The Most Reverend Dr. Thomas Nulty or Thomas McNulty (1818–1898) was born to a farming family in Fennor, Oldcastle, Co. Meath, on 7 July 1818, and died in office as the Irish Roman Catholic Bishop of Meath on Christmas Eve, 1898.

==Biography==
Nulty was educated at Gilson School, Oldcastle, County Meath, St. Finians, Navan Seminary and Maynooth College. He was ordained in 1846. Nulty was a cleric during the Great Famine. During the course of his first pastoral appointment, he officiated at an average 11 funerals of famine victims (mostly children or the aged) a day, and in 1848 he described a large-scale eviction of 700 tenants in the diocese, thought to have been near Lough Sheelin, a freshwater lough at a meeting point of Counties Westmeath, Meath and Cavan.

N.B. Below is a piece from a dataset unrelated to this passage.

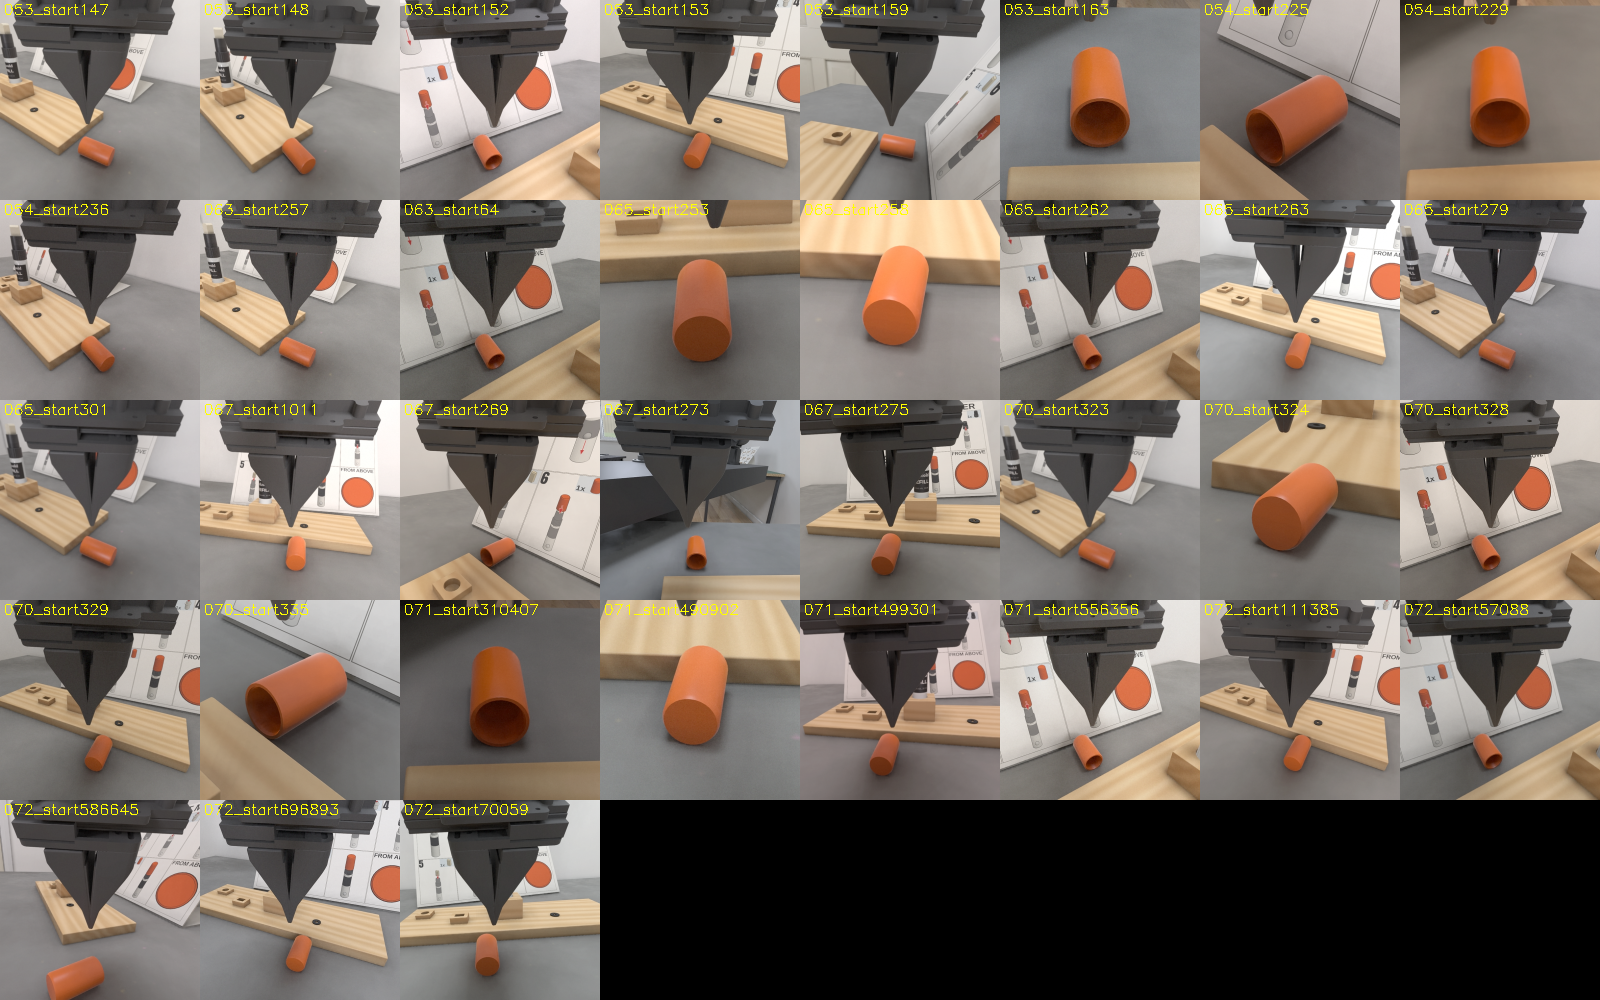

Nulty rose to become the Most Reverend Bishop of Meath and was known as a fierce defender of the tenant rights of Irish tenant farmers throughout the 34 years that he served in that office, from 1864 to 1898. Nulty was in agreement with the economic ideas of the progressive reformer Henry George. Nulty read George's book Progress and Poverty multiple times and agreed with every word. Henry George even said that 'Georgism' could just as well be known as 'Nultyism'.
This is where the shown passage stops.